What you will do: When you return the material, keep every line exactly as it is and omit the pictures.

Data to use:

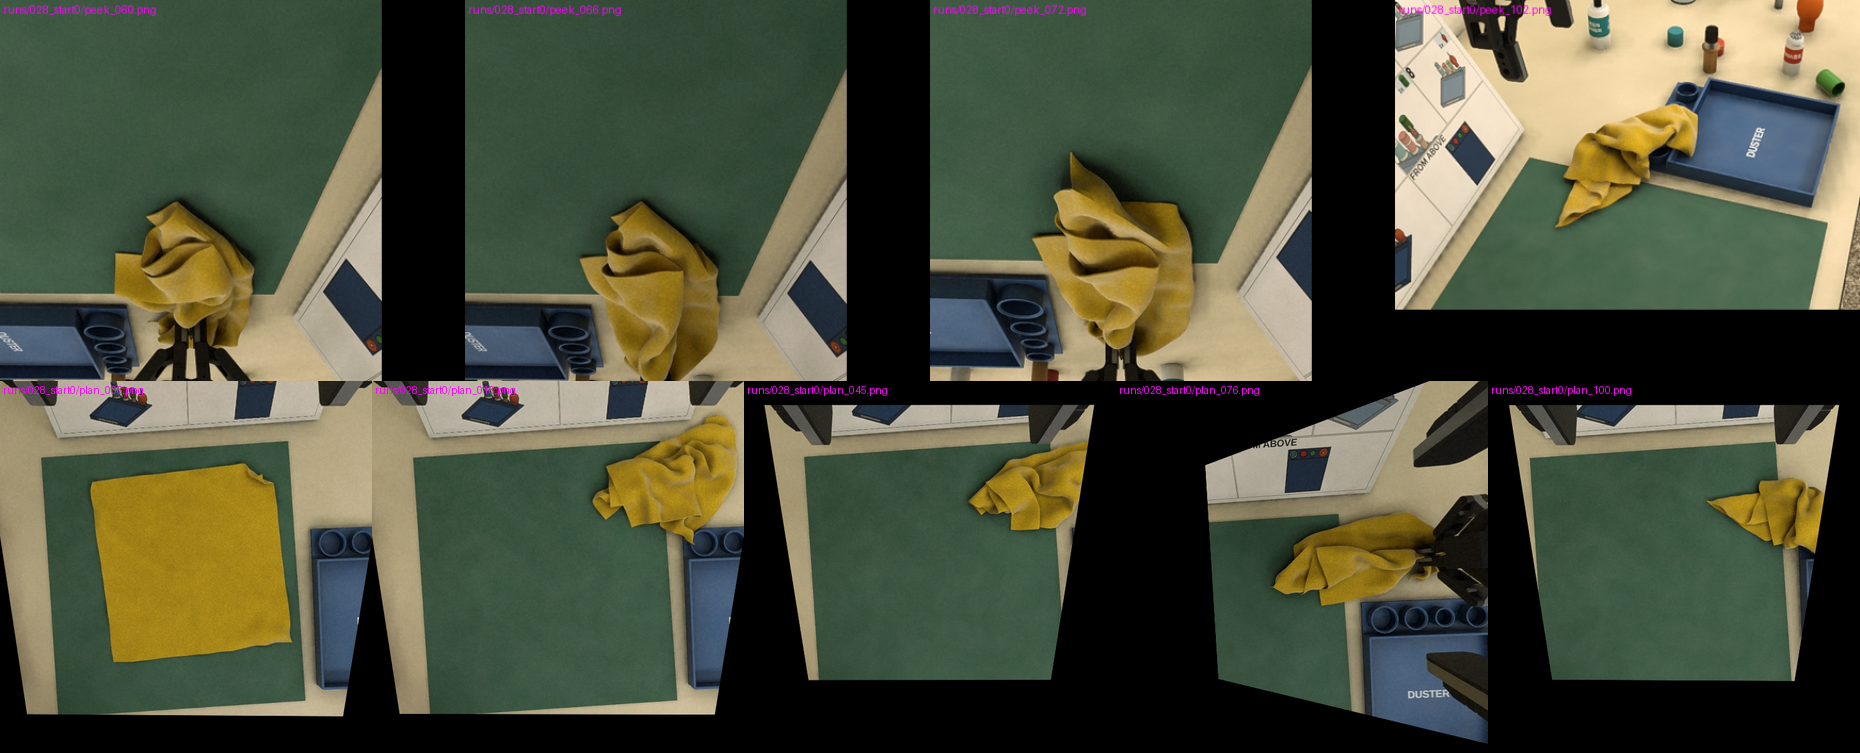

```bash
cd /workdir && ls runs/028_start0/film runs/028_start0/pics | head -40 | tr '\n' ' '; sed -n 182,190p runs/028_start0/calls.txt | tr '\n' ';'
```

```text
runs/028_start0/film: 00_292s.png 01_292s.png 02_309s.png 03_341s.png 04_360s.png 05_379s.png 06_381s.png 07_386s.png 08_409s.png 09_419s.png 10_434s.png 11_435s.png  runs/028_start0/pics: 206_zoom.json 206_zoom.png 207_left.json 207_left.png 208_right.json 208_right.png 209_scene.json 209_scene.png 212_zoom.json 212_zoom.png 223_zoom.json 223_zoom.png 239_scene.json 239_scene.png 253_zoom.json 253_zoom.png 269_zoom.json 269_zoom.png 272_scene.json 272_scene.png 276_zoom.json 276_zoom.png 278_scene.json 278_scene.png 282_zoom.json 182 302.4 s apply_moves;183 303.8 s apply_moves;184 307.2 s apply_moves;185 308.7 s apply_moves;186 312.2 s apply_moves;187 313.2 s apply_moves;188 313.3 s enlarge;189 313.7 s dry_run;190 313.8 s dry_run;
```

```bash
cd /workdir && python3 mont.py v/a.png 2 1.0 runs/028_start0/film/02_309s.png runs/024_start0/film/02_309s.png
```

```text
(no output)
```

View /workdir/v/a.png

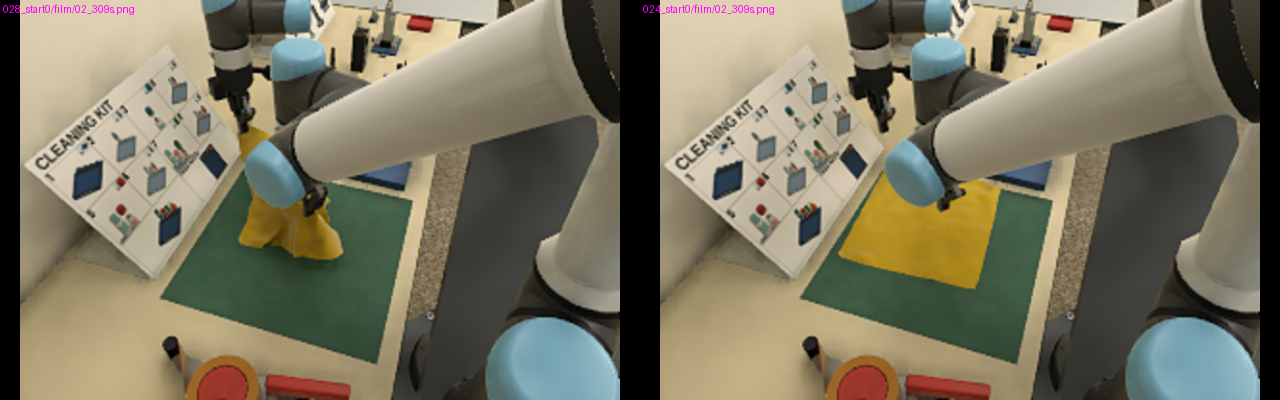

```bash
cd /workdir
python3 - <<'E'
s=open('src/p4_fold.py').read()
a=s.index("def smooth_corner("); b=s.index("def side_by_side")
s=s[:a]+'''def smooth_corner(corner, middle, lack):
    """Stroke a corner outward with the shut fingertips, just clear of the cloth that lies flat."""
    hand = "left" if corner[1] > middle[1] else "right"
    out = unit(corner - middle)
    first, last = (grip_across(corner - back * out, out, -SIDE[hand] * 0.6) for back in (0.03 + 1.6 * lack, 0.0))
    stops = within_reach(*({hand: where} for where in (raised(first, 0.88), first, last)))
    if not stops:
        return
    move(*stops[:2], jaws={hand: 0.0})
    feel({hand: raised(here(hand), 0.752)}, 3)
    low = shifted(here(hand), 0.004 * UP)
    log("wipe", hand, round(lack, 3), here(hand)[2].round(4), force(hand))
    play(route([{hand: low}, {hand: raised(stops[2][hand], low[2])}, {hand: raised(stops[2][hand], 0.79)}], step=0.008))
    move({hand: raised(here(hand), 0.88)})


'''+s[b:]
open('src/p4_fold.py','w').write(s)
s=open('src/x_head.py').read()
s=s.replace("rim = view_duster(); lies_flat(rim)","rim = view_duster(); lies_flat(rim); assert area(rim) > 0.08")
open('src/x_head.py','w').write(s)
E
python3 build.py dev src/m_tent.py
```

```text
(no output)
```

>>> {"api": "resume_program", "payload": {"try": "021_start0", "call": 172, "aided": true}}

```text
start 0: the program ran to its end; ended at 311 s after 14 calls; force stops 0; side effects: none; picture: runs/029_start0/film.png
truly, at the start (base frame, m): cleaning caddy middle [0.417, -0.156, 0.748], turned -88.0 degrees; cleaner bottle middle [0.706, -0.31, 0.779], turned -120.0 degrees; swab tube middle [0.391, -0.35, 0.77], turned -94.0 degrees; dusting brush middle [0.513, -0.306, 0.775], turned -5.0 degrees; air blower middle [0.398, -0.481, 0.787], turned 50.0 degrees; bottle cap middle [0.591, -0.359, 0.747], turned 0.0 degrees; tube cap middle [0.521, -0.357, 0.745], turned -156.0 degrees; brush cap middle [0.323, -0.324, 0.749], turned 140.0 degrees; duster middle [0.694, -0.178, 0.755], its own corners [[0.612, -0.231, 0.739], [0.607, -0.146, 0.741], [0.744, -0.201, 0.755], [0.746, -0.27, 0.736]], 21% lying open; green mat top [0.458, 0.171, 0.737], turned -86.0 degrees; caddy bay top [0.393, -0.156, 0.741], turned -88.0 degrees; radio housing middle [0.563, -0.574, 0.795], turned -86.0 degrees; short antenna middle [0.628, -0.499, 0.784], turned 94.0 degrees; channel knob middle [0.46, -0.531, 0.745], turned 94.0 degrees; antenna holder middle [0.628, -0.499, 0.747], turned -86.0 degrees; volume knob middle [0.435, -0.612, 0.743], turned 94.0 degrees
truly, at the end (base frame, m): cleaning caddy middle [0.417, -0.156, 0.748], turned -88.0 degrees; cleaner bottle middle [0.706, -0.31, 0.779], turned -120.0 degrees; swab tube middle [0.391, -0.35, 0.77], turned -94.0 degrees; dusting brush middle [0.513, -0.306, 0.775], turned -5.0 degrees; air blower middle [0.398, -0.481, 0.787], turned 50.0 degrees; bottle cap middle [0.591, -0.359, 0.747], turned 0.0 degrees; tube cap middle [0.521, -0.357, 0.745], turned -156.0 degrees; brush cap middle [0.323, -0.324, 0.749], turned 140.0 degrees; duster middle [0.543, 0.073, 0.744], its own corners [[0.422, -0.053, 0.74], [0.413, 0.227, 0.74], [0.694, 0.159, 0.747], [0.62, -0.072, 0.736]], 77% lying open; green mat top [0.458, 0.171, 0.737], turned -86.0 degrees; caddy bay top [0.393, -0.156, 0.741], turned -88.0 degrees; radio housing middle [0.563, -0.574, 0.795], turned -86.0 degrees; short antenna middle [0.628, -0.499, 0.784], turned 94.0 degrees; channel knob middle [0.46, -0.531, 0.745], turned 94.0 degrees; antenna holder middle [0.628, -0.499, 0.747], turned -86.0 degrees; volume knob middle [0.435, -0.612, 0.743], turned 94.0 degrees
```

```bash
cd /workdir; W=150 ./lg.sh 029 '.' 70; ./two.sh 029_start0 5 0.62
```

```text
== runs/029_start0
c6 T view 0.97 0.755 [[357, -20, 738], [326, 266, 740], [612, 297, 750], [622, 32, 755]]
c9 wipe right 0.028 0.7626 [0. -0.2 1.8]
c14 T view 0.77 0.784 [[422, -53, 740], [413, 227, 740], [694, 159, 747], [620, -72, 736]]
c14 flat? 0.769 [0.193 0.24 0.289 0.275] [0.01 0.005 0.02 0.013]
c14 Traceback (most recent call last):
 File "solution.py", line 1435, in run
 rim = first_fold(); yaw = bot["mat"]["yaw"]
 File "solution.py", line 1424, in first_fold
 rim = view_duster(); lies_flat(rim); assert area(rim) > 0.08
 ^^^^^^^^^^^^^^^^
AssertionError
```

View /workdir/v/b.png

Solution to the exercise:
```bash
cd /workdir && ls runs/028_start0/film runs/028_start0/pics | head -40 | tr '\n' ' '; sed -n 182,190p runs/028_start0/calls.txt | tr '\n' ';'
```

```text
runs/028_start0/film: 00_292s.png 01_292s.png 02_309s.png 03_341s.png 04_360s.png 05_379s.png 06_381s.png 07_386s.png 08_409s.png 09_419s.png 10_434s.png 11_435s.png  runs/028_start0/pics: 206_zoom.json 206_zoom.png 207_left.json 207_left.png 208_right.json 208_right.png 209_scene.json 209_scene.png 212_zoom.json 212_zoom.png 223_zoom.json 223_zoom.png 239_scene.json 239_scene.png 253_zoom.json 253_zoom.png 269_zoom.json 269_zoom.png 272_scene.json 272_scene.png 276_zoom.json 276_zoom.png 278_scene.json 278_scene.png 282_zoom.json 182 302.4 s apply_moves;183 303.8 s apply_moves;184 307.2 s apply_moves;185 308.7 s apply_moves;186 312.2 s apply_moves;187 313.2 s apply_moves;188 313.3 s enlarge;189 313.7 s dry_run;190 313.8 s dry_run;
```

```bash
cd /workdir && python3 mont.py v/a.png 2 1.0 runs/028_start0/film/02_309s.png runs/024_start0/film/02_309s.png
```

```text
(no output)
```

View /workdir/v/a.png


```bash
cd /workdir
python3 - <<'E'
s=open('src/p4_fold.py').read()
a=s.index("def smooth_corner("); b=s.index("def side_by_side")
s=s[:a]+'''def smooth_corner(corner, middle, lack):
    """Stroke a corner outward with the shut fingertips, just clear of the cloth that lies flat."""
    hand = "left" if corner[1] > middle[1] else "right"
    out = unit(corner - middle)
    first, last = (grip_across(corner - back * out, out, -SIDE[hand] * 0.6) for back in (0.03 + 1.6 * lack, 0.0))
    stops = within_reach(*({hand: where} for where in (raised(first, 0.88), first, last)))
    if not stops:
        return
    move(*stops[:2], jaws={hand: 0.0})
    feel({hand: raised(here(hand), 0.752)}, 3)
    low = shifted(here(hand), 0.004 * UP)
    log("wipe", hand, round(lack, 3), here(hand)[2].round(4), force(hand))
    play(route([{hand: low}, {hand: raised(stops[2][hand], low[2])}, {hand: raised(stops[2][hand], 0.79)}], step=0.008))
    move({hand: raised(here(hand), 0.88)})


'''+s[b:]
open('src/p4_fold.py','w').write(s)
s=open('src/x_head.py').read()
s=s.replace("rim = view_duster(); lies_flat(rim)","rim = view_duster(); lies_flat(rim); assert area(rim) > 0.08")
open('src/x_head.py','w').write(s)
E
python3 build.py dev src/m_tent.py
```

```text
(no output)
```

>>> {"api": "resume_program", "payload": {"try": "021_start0", "call": 172, "aided": true}}

```text
start 0: the program ran to its end; ended at 311 s after 14 calls; force stops 0; side effects: none; picture: runs/029_start0/film.png
truly, at the start (base frame, m): cleaning caddy middle [0.417, -0.156, 0.748], turned -88.0 degrees; cleaner bottle middle [0.706, -0.31, 0.779], turned -120.0 degrees; swab tube middle [0.391, -0.35, 0.77], turned -94.0 degrees; dusting brush middle [0.513, -0.306, 0.775], turned -5.0 degrees; air blower middle [0.398, -0.481, 0.787], turned 50.0 degrees; bottle cap middle [0.591, -0.359, 0.747], turned 0.0 degrees; tube cap middle [0.521, -0.357, 0.745], turned -156.0 degrees; brush cap middle [0.323, -0.324, 0.749], turned 140.0 degrees; duster middle [0.694, -0.178, 0.755], its own corners [[0.612, -0.231, 0.739], [0.607, -0.146, 0.741], [0.744, -0.201, 0.755], [0.746, -0.27, 0.736]], 21% lying open; green mat top [0.458, 0.171, 0.737], turned -86.0 degrees; caddy bay top [0.393, -0.156, 0.741], turned -88.0 degrees; radio housing middle [0.563, -0.574, 0.795], turned -86.0 degrees; short antenna middle [0.628, -0.499, 0.784], turned 94.0 degrees; channel knob middle [0.46, -0.531, 0.745], turned 94.0 degrees; antenna holder middle [0.628, -0.499, 0.747], turned -86.0 degrees; volume knob middle [0.435, -0.612, 0.743], turned 94.0 degrees
truly, at the end (base frame, m): cleaning caddy middle [0.417, -0.156, 0.748], turned -88.0 degrees; cleaner bottle middle [0.706, -0.31, 0.779], turned -120.0 degrees; swab tube middle [0.391, -0.35, 0.77], turned -94.0 degrees; dusting brush middle [0.513, -0.306, 0.775], turned -5.0 degrees; air blower middle [0.398, -0.481, 0.787], turned 50.0 degrees; bottle cap middle [0.591, -0.359, 0.747], turned 0.0 degrees; tube cap middle [0.521, -0.357, 0.745], turned -156.0 degrees; brush cap middle [0.323, -0.324, 0.749], turned 140.0 degrees; duster middle [0.543, 0.073, 0.744], its own corners [[0.422, -0.053, 0.74], [0.413, 0.227, 0.74], [0.694, 0.159, 0.747], [0.62, -0.072, 0.736]], 77% lying open; green mat top [0.458, 0.171, 0.737], turned -86.0 degrees; caddy bay top [0.393, -0.156, 0.741], turned -88.0 degrees; radio housing middle [0.563, -0.574, 0.795], turned -86.0 degrees; short antenna middle [0.628, -0.499, 0.784], turned 94.0 degrees; channel knob middle [0.46, -0.531, 0.745], turned 94.0 degrees; antenna holder middle [0.628, -0.499, 0.747], turned -86.0 degrees; volume knob middle [0.435, -0.612, 0.743], turned 94.0 degrees
```

```bash
cd /workdir; W=150 ./lg.sh 029 '.' 70; ./two.sh 029_start0 5 0.62
```

```text
== runs/029_start0
c6 T view 0.97 0.755 [[357, -20, 738], [326, 266, 740], [612, 297, 750], [622, 32, 755]]
c9 wipe right 0.028 0.7626 [0. -0.2 1.8]
c14 T view 0.77 0.784 [[422, -53, 740], [413, 227, 740], [694, 159, 747], [620, -72, 736]]
c14 flat? 0.769 [0.193 0.24 0.289 0.275] [0.01 0.005 0.02 0.013]
c14 Traceback (most recent call last):
 File "solution.py", line 1435, in run
 rim = first_fold(); yaw = bot["mat"]["yaw"]
 File "solution.py", line 1424, in first_fold
 rim = view_duster(); lies_flat(rim); assert area(rim) > 0.08
 ^^^^^^^^^^^^^^^^
AssertionError
```

View /workdir/v/b.png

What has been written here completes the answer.